Kommentar Boulevardjournalismus: Verantwortung outgesourct
Die Recherchemethoden der "Bunte" könnten aus einem mäßigen Detektivroman stammen. Auch das Sich-aus-der-Verantwortung-stehlen-wollen der Zeitschrift ist ein Skandal.
Hoch gepokert wird derzeit auf dem deutschen Boulevard, genauer gesagt in seiner vermeintlich etwas edleren Variante, dem People-Journalismus. Dessen Renommier-Blatt Bunte soll laut Stern das Liebesleben von Politpromis wie Oskar Lafontaine und Franz Müntefering mit Methoden ausgeleuchtet haben, die von der präparierten Fußmatte bis zum Einschleusungsversuch via Praktikum aus einem mäßigen Detektivroman stammen könnten.

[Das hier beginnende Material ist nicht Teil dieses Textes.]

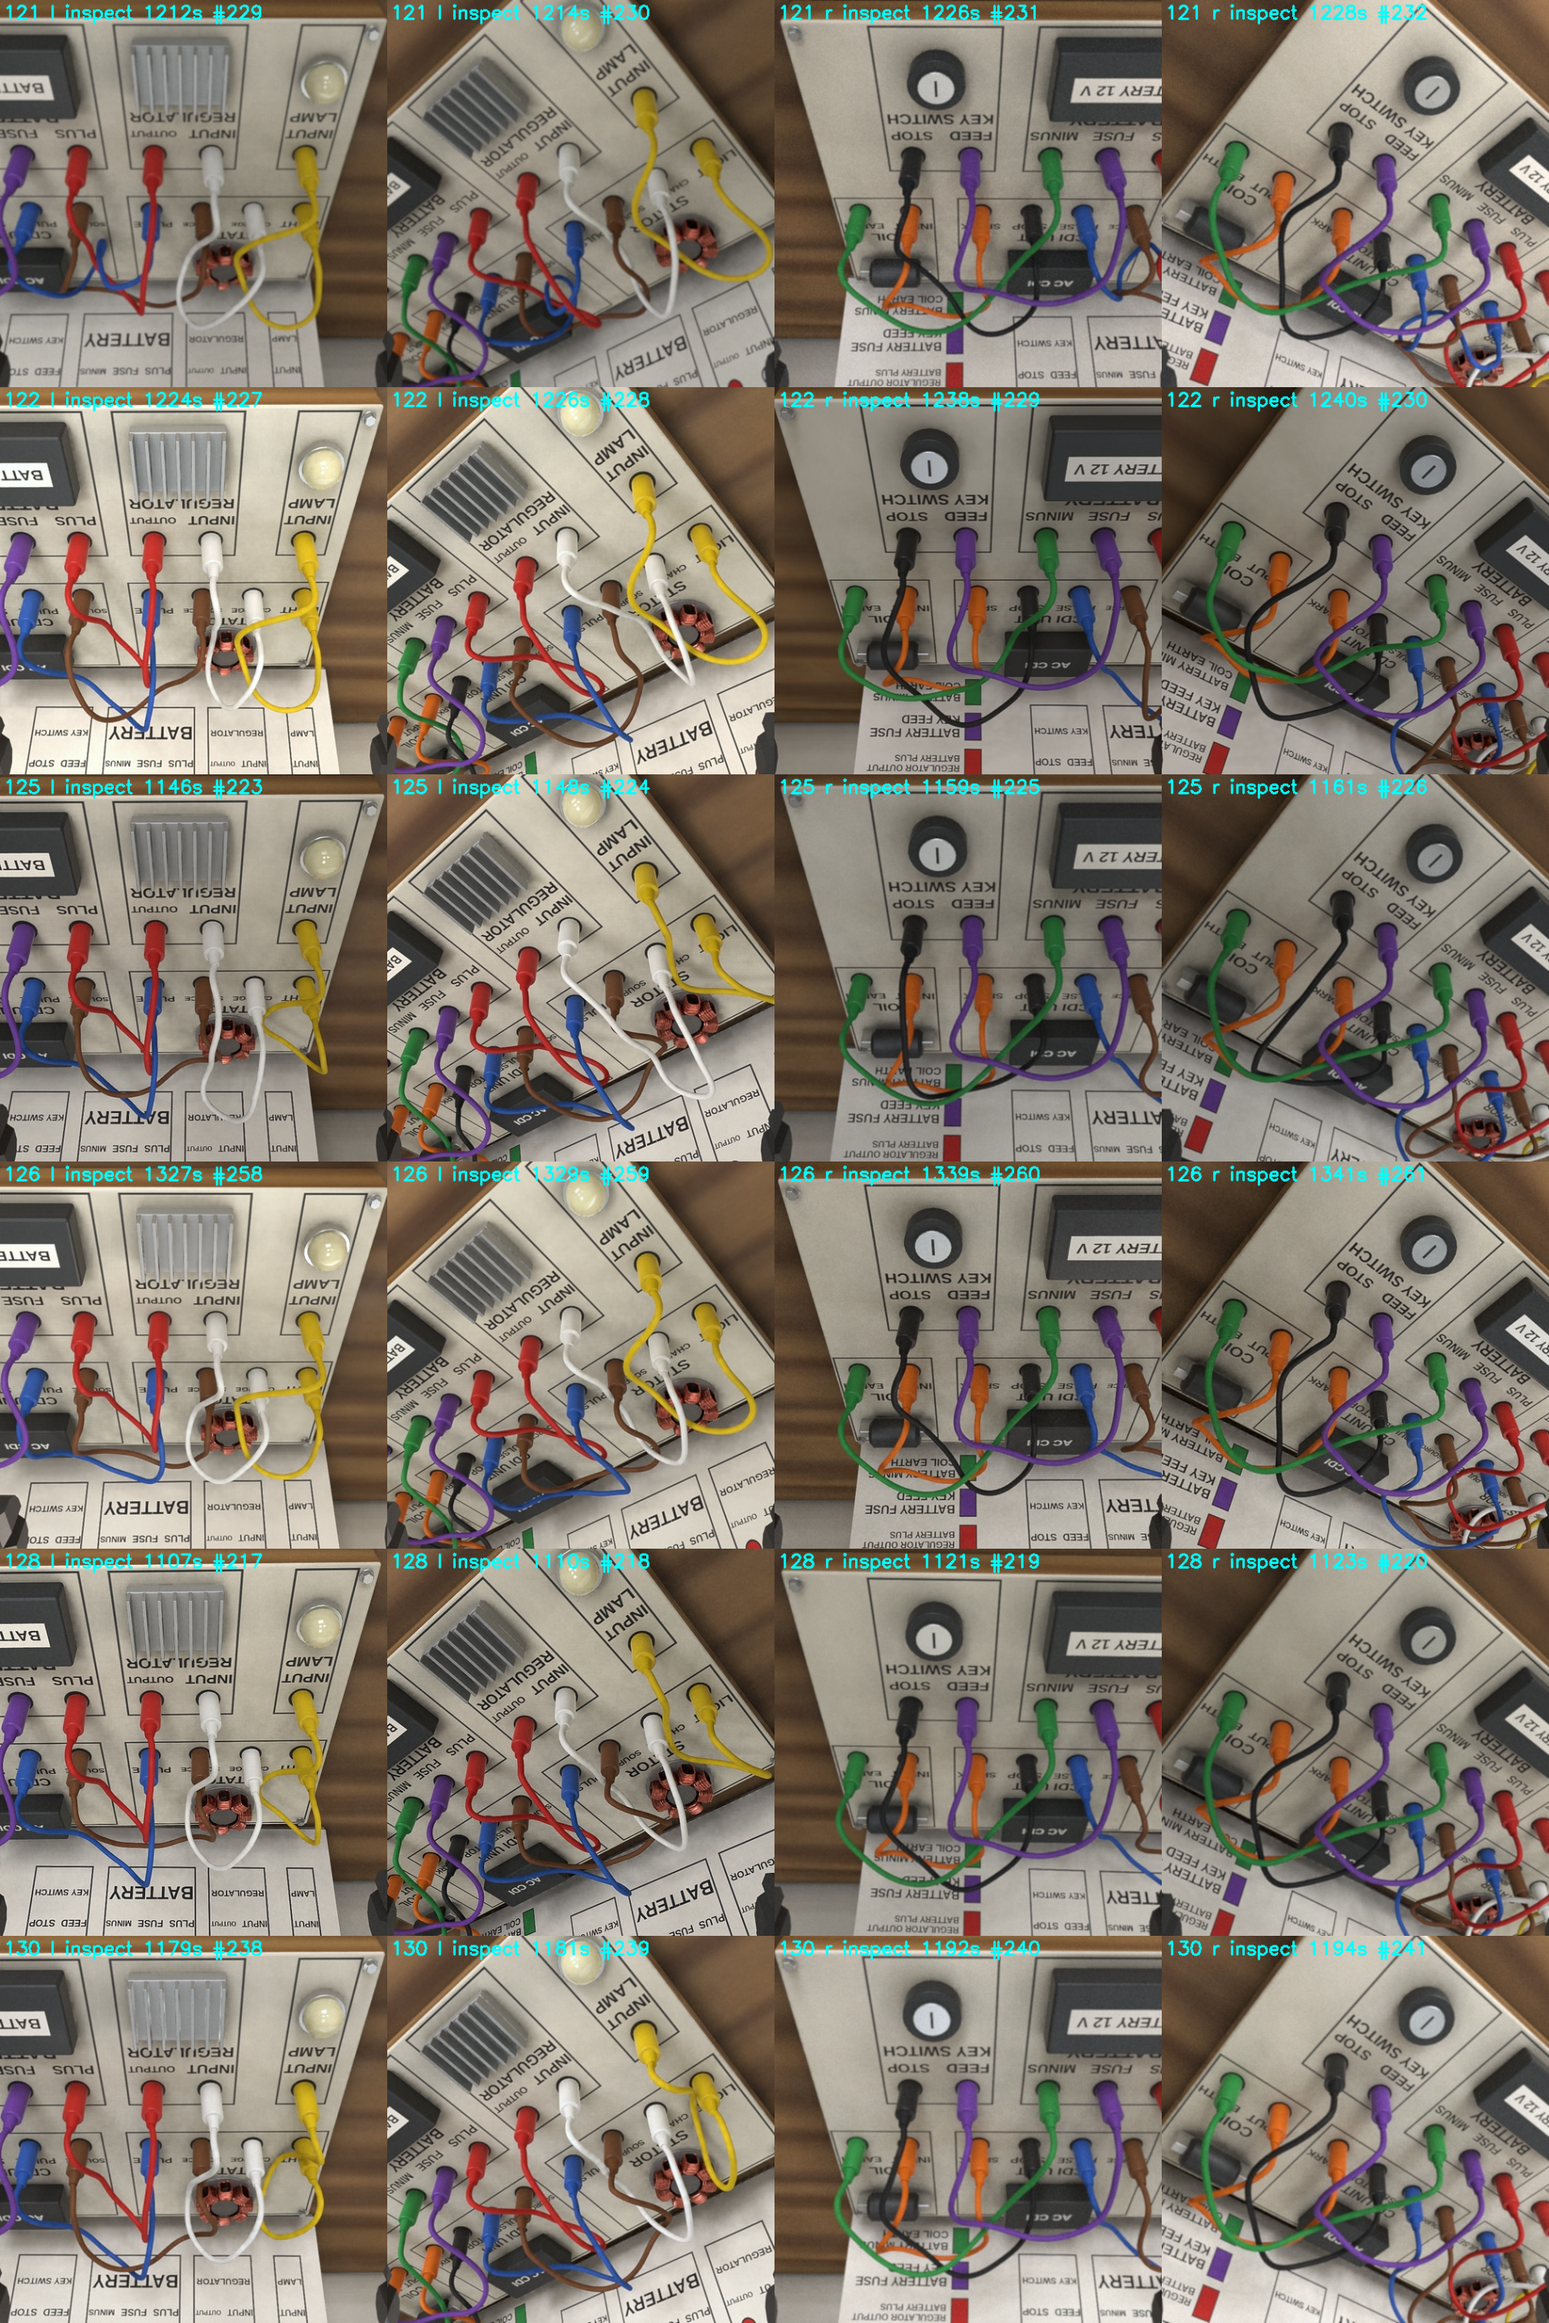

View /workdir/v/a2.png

Bunte ist sich keiner Schuld bewusst - denn es waren ja keine Bunte-Journalisten, die so handelten. Die Verantwortung ist längst bequem outgesourct und wird weiter geschoben: an die Agentur CMK, die mal als Unternehmen für journalistische Recherche, mal als Detektei auftritt. Neben den unlauteren Spähmethoden ist dieses Sich-aus-der-Verantwortung-Stehlen der eigentliche Skandal.
Steffen Grimberg ist Medienredakteur der taz.
Und was macht das gescholtene Unternehmen? Auch hier wird munter weiter gepokert und die Verantwortung in schönster Unschuld weitergereicht. Nicht feste CMK-Angestellte hätten im Bunte-Auftrag gehandelt, sondern freie Mitarbeiter. Von deren widerrechtlichen Arbeitsmethoden distanzierte sich CMK gestern ausdrücklich: Die "äußerst fragwürdigen Recherchemethoden" seien von "zwei ehemaligen freischaffenden Leuten offensichtlich selber durchgeführt" worden. Es ist ja auch so einfach: Dass Auftraggeber gar nicht wissen wollen, wer da wie für sie arbeitet, ist heute leider Standard. Das Ergebnis zählt: Verantwortung stört in der Leistungsgesellschaft nur.
Seit den Bespitzelungsaktionen gegen Kritiker und Journalisten bei der Deutschen Bahn AG oder der Telekom, von denen die Auftraggeber auch nichts wussten und über deren Methoden sie anschließend ähnlich schockiert waren, sollte das aber doch hinlänglich bekannt sein.